La leggerezza poetica, indubbia qualità di questa storia, è resa sulla scena da immagini d’ombra dai toni pastello, acquerellati, e da ritmi calmi e distesi, che donano un’atmosfera di pace che informa tutta l’azione scenica e anche la recitazione. Il fatto poi che i personaggi abbiano tratti felini e che più che uomini sembrino gatti, favorisce quella “giusta distanza” dello spettatore dalla storia e nello stesso tempo crea un coinvolgimento emotivo senza il quale sarebbe impossibile condividere il percorso esperienziale di Moun. In scena è una sola attrice che ci racconta la storia di Moun e il pensiero che attraversa lo spettatore, è che sia lei stessa la protagonista. Questo non è mai esplicitato ma affiora dalla sua profonda partecipazione al racconto. L’attrice evoca la storia di Moun facendo uso di un linguaggio teatrale che fonde la narrazione e la danza con tutto il repertorio di tecniche d’ombra proprie di Teatro Gioco Vita.

«“Moun” - spiega il regista Fabrizio Montecchi, che cura anche la drammaturgia -  nasce da uno di quei piccoli libri dal titolo strano, che s’inizia a sfogliare distrattamente, senza nessun particolare motivo d’interesse ma che, fin dalle prime pagine, catturano inesorabilmente. Bastano solo poche frasi perché l’impreparato lettore si senta invaso da immagini potenti che, come un’eco, incominciano a risuonare dentro di lui. E quel piccolo libro, cui non si dava molta importanza, assume di colpo una dimensione altra, che lo rende preziosissimo. Tre anni fa, alla prima lettura di “Moun”, il libro illustrato di Rascal e Sophie, mi è successo esattamente questo: fin dalle prime pagine sono rimasto folgorato da quella storia semplice ma profondissima e ho subito capito che, prima o poi, l’avrei messa in scena».

Essere costretti a lasciare il proprio paese in preda alla violenza, affidare al mare le proprie speranze, arrivare in un paese sconosciuto portati “dalla schiuma e dalle onde”: impossibile non pensare all’emergenza migranti con cui la cronaca ci mette a confronto ormai quotidianamente.
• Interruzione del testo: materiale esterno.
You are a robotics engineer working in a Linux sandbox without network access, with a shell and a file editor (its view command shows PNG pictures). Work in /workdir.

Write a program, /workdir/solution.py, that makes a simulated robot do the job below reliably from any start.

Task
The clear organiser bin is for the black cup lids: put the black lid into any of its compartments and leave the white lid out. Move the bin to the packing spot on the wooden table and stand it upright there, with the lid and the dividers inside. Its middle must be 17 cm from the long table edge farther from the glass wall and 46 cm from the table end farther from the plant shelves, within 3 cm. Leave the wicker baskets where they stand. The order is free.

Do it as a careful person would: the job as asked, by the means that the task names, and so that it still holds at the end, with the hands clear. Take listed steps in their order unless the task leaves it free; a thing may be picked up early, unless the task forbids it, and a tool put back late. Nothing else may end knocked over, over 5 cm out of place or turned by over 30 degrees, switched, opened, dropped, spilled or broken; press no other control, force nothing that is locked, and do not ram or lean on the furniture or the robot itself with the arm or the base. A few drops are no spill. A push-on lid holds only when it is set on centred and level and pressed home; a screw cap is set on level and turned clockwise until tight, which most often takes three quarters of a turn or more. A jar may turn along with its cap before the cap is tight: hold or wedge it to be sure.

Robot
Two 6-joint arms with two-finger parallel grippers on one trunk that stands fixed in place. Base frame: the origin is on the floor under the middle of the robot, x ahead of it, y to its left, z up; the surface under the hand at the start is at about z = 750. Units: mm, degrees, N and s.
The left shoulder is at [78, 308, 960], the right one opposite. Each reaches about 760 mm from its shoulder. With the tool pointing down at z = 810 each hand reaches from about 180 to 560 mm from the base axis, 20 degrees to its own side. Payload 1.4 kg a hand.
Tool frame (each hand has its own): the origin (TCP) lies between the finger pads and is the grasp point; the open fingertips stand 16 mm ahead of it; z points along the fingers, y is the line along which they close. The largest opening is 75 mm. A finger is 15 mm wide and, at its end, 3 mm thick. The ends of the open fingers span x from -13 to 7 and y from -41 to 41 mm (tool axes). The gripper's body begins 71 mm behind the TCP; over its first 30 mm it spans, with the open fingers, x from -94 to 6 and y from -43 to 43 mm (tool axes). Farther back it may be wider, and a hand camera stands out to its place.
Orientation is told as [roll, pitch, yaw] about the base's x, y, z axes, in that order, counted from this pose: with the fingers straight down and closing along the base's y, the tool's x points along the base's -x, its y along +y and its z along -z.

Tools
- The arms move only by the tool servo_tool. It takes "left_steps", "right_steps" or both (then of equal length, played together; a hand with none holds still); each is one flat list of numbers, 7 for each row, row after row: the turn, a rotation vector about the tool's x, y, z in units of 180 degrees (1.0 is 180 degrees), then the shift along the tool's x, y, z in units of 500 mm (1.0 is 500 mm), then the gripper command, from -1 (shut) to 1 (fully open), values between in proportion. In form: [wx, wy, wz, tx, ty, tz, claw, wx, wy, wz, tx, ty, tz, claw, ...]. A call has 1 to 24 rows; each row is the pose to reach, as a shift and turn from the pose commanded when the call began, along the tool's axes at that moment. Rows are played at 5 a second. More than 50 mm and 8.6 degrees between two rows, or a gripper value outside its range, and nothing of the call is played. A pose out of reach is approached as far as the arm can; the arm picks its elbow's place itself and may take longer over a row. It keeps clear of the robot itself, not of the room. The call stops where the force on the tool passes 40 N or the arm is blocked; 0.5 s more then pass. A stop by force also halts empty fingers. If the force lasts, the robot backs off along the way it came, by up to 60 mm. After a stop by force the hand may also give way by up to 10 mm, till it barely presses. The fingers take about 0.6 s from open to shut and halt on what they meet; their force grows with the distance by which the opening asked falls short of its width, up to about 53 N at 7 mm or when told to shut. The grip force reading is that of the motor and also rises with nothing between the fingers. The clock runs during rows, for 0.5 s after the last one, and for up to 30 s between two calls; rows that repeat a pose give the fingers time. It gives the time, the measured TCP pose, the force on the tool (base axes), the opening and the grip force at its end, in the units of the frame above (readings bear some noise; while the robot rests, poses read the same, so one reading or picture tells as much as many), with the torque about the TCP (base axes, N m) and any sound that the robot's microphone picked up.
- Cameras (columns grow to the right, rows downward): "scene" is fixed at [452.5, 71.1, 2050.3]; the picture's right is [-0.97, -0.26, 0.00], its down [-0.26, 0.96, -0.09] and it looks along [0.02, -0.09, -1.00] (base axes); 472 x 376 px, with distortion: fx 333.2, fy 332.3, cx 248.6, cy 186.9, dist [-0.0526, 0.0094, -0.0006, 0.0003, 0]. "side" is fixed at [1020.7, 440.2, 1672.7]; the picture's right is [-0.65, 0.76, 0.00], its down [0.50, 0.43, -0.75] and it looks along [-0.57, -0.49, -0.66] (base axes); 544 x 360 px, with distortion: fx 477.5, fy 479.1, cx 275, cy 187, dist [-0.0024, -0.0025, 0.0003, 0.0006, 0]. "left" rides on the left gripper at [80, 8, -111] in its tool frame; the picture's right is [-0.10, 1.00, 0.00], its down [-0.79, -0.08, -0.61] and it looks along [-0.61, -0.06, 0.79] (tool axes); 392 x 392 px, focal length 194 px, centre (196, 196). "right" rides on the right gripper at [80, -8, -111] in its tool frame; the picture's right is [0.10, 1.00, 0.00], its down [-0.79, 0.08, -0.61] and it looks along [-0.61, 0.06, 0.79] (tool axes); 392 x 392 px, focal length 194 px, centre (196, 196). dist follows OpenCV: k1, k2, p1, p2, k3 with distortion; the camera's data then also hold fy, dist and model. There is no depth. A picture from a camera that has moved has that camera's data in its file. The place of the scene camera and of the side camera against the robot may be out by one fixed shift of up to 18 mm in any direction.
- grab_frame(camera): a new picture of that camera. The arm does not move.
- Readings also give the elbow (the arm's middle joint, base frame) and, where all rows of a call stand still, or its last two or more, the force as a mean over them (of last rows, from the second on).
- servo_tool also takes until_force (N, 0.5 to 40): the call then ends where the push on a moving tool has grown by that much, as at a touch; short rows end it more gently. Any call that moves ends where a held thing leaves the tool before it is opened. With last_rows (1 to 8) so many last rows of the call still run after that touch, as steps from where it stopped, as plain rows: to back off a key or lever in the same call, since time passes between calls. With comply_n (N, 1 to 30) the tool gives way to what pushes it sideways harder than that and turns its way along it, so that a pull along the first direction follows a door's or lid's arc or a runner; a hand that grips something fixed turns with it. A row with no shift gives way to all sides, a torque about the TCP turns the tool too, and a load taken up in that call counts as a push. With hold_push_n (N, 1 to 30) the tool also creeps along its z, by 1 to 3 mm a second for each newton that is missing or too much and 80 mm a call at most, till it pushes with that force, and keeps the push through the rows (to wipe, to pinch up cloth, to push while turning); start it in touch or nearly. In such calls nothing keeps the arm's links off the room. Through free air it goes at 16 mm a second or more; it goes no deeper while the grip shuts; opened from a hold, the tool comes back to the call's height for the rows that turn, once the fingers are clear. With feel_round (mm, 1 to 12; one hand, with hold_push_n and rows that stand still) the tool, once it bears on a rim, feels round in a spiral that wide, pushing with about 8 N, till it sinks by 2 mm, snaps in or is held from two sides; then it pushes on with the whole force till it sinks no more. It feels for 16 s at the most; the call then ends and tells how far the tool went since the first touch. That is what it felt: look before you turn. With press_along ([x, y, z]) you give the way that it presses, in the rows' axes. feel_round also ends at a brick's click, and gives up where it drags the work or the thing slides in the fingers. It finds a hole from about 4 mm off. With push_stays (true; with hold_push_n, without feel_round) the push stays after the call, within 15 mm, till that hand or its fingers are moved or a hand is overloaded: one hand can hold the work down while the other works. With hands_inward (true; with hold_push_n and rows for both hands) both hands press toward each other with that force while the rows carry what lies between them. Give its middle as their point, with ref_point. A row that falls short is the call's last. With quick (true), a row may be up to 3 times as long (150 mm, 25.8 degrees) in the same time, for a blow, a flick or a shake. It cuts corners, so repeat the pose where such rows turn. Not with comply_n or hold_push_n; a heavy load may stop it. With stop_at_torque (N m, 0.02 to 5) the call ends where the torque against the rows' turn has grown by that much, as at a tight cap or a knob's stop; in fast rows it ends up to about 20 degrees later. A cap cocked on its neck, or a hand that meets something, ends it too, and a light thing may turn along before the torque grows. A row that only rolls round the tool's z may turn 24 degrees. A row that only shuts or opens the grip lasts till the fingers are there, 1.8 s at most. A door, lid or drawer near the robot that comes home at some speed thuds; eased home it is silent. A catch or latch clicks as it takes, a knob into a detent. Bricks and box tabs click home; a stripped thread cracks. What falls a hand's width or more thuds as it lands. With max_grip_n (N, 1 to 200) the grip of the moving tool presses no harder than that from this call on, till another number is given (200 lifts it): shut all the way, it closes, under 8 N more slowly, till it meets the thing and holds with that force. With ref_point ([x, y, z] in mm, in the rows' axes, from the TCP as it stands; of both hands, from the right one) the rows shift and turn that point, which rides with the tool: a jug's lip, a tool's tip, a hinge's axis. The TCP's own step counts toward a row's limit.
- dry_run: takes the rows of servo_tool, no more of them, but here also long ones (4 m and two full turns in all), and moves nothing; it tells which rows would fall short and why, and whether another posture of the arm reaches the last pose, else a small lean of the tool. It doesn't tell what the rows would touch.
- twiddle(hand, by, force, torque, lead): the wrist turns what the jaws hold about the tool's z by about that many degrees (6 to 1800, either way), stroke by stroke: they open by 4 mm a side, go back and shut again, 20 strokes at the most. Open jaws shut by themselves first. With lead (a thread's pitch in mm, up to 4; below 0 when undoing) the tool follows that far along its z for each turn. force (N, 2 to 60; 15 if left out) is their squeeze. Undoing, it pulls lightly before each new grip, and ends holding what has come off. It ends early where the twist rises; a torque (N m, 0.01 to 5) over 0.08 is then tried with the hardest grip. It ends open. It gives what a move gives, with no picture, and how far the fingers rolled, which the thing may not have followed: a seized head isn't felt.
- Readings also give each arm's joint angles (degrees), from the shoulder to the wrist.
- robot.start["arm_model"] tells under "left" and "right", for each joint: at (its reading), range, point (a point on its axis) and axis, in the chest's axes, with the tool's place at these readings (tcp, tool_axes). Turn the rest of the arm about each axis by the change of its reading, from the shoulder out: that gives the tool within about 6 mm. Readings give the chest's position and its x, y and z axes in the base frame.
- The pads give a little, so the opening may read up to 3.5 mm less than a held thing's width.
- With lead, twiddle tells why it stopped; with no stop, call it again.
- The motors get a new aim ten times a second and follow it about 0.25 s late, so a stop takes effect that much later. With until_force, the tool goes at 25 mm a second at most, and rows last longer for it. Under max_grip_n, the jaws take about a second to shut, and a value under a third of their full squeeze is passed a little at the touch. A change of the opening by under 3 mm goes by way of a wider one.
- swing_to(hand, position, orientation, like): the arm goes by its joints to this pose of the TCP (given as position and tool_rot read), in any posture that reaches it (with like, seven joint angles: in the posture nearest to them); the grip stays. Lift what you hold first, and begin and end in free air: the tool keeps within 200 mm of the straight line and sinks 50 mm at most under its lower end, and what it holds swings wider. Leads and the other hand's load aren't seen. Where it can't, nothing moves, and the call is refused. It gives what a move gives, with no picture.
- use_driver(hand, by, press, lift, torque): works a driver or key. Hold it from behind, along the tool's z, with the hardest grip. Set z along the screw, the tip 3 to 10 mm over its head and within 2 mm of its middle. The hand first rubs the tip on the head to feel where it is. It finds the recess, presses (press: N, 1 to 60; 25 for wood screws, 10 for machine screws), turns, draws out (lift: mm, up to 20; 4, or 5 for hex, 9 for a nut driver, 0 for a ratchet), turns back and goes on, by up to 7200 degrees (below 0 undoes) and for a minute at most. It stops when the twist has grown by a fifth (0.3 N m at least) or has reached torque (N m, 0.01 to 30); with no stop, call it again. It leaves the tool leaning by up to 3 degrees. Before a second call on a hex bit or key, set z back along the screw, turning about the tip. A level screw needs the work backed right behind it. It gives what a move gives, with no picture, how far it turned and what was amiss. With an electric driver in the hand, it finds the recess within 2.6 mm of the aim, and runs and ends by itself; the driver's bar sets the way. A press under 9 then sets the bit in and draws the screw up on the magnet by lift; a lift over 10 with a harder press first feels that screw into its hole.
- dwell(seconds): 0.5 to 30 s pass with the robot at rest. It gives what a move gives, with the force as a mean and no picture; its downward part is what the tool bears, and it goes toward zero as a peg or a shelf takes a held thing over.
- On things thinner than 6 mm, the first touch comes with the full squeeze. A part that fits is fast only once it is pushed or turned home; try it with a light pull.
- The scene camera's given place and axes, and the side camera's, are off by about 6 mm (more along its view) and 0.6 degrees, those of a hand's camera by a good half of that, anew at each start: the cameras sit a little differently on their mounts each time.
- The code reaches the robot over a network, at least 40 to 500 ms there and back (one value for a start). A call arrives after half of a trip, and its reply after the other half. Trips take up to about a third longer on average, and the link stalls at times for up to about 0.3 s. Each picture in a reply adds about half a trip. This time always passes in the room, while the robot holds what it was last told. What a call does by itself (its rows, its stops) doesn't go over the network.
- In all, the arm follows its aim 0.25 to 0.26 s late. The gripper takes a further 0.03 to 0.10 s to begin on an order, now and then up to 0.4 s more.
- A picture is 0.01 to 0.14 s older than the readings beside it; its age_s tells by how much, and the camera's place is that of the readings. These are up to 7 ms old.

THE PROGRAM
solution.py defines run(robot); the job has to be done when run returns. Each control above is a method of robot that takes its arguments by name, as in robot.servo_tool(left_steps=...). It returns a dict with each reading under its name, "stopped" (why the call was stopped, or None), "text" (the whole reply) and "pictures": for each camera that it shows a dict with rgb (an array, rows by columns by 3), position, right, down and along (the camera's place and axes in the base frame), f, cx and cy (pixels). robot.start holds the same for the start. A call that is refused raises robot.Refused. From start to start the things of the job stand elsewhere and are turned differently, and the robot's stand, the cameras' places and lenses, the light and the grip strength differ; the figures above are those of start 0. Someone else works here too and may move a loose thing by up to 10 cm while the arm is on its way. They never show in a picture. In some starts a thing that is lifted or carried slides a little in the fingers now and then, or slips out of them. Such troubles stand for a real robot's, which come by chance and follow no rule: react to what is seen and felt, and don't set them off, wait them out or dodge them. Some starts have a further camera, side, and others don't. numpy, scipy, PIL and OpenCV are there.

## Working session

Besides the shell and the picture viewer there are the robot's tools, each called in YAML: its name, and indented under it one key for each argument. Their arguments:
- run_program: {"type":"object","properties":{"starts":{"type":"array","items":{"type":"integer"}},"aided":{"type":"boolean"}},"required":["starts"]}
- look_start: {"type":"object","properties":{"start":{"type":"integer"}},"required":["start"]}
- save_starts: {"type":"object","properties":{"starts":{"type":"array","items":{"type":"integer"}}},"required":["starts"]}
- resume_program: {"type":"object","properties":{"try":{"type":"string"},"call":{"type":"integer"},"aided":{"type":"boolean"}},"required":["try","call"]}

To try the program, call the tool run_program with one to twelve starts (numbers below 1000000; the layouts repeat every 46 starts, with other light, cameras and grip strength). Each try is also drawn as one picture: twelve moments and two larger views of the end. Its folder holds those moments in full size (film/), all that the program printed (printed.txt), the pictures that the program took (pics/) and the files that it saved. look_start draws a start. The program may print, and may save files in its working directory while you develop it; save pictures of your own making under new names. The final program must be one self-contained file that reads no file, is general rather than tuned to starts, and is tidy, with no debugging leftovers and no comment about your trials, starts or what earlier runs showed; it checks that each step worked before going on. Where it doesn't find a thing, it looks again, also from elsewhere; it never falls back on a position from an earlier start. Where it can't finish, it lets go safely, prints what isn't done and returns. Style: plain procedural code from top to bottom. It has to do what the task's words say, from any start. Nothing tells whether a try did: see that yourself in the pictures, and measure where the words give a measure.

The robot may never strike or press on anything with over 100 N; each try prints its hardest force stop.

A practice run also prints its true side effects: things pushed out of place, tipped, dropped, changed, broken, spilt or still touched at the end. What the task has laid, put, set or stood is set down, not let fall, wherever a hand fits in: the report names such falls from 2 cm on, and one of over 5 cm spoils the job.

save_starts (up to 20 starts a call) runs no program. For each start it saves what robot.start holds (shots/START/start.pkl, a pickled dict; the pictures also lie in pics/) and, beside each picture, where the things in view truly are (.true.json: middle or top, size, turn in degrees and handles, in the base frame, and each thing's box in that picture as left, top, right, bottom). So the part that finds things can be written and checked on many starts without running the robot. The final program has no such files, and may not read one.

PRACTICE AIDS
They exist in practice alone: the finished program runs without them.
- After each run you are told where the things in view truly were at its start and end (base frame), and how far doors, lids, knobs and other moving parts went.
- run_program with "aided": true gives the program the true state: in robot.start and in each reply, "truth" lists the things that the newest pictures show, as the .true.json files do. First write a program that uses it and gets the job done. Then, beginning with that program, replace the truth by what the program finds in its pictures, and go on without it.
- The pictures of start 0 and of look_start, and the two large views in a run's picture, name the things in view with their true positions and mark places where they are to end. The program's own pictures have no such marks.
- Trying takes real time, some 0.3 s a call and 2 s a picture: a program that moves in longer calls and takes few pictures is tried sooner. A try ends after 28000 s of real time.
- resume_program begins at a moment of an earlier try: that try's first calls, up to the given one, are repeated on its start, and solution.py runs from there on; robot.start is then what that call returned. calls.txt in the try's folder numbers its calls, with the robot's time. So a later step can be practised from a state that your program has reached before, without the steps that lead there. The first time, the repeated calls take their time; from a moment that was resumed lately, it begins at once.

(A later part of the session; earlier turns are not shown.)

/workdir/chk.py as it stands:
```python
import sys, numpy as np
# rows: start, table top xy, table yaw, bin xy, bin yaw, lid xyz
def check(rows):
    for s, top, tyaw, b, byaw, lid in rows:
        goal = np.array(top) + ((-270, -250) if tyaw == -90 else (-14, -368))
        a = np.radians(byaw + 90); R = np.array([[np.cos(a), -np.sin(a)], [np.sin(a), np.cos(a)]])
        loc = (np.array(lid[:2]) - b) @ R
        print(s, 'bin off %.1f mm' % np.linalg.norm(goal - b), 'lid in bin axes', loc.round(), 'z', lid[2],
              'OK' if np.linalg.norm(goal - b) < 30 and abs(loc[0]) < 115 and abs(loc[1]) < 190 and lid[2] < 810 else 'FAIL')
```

«L’esodo in massa di migranti di questi ultimi mesi - prosegue il regista Montecchi - ha reso drammaticamente “politica” la storia che è raccontata in “Moun”, ma non è questo ciò che mi aveva colpito allora del libro, anche perché non amo particolarmente trattare, nei miei spettacoli, temi legati all’attualità. Ciò che mi aveva colpito era piuttosto quel guardare dentro una tragedia umanitaria per scorgervi una delle tante piccole tragedie umane, come a volerci dire che queste (le tragedie) non sconvolgono masse indistinte e senza volto ma i singoli individui e le “esistenze” che le compongono. Ma ciò che mi aveva ancora di più colpito era il contrasto tra quell’inizio dai toni quasi biblici e quel finale intimo e poetico, come a volerci dire che alle bruttezze e storture del mondo si può rispondere anche con la forza di un piccolo gesto d’amore e di come le piccole storie possono essere anche più forti della grande Storia».

Dopo Piacenza, la nuova produzione di Teatro Gioco Vita sarà presentata tra l’altro all’inizio di maggio a Milano al Festival “Segnali” e debutterà nella versione francese a Le Grand-Bornand in occasione del 25° Festival internazionale di teatro per le giovani generazioni “Au Bonheur des Mômes”  in programma dal 21 al 26 agosto.